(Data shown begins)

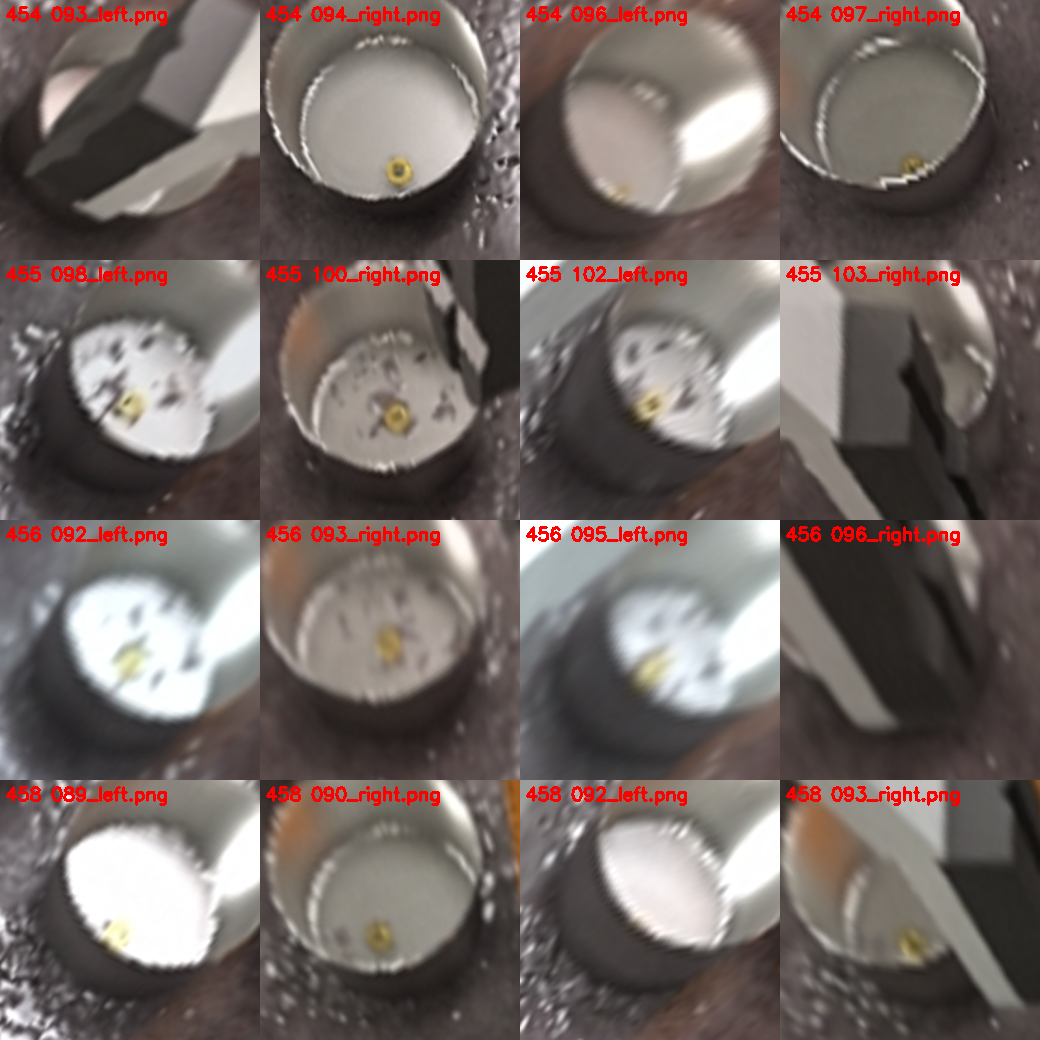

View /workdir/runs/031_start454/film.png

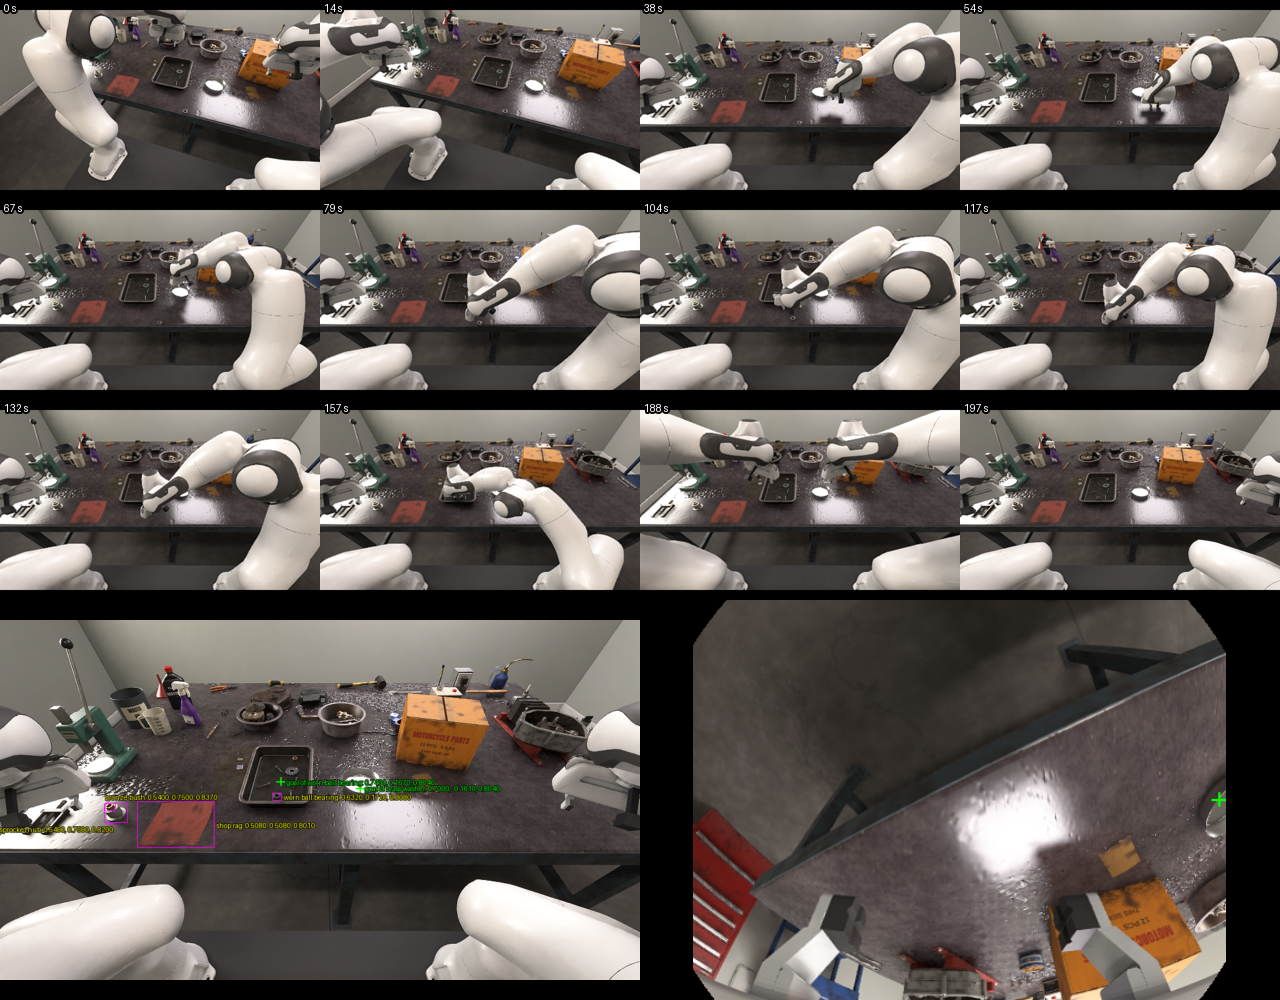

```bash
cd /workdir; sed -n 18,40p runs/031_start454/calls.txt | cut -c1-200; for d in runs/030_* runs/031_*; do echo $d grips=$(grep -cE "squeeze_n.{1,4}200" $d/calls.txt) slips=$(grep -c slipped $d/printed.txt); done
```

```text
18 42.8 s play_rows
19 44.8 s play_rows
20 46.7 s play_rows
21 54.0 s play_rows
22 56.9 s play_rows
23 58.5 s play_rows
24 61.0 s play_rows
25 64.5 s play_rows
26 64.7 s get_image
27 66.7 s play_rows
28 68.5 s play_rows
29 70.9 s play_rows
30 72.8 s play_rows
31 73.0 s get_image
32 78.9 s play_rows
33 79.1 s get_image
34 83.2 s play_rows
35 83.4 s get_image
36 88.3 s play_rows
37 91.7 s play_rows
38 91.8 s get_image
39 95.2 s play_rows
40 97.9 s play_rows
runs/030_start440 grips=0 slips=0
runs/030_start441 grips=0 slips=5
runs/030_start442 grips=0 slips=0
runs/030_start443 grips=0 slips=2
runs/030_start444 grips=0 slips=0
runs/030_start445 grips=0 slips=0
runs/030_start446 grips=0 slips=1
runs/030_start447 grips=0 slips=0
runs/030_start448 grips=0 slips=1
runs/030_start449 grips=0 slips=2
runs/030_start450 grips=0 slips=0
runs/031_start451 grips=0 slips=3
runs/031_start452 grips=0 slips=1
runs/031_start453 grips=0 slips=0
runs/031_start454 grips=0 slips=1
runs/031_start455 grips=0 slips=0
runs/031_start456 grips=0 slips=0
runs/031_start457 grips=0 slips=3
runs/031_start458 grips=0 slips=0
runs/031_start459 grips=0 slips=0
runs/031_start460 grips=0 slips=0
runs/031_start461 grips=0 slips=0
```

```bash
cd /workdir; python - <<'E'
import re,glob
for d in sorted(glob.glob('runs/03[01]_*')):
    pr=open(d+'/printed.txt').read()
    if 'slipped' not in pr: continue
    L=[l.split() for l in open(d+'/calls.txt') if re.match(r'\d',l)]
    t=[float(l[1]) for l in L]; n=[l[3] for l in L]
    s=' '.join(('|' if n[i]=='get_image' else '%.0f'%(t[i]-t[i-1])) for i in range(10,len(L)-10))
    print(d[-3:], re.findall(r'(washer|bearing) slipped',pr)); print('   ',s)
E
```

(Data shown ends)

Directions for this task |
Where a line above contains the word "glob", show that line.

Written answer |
import re,glob
for d in sorted(glob.glob('runs/03[01]_*')):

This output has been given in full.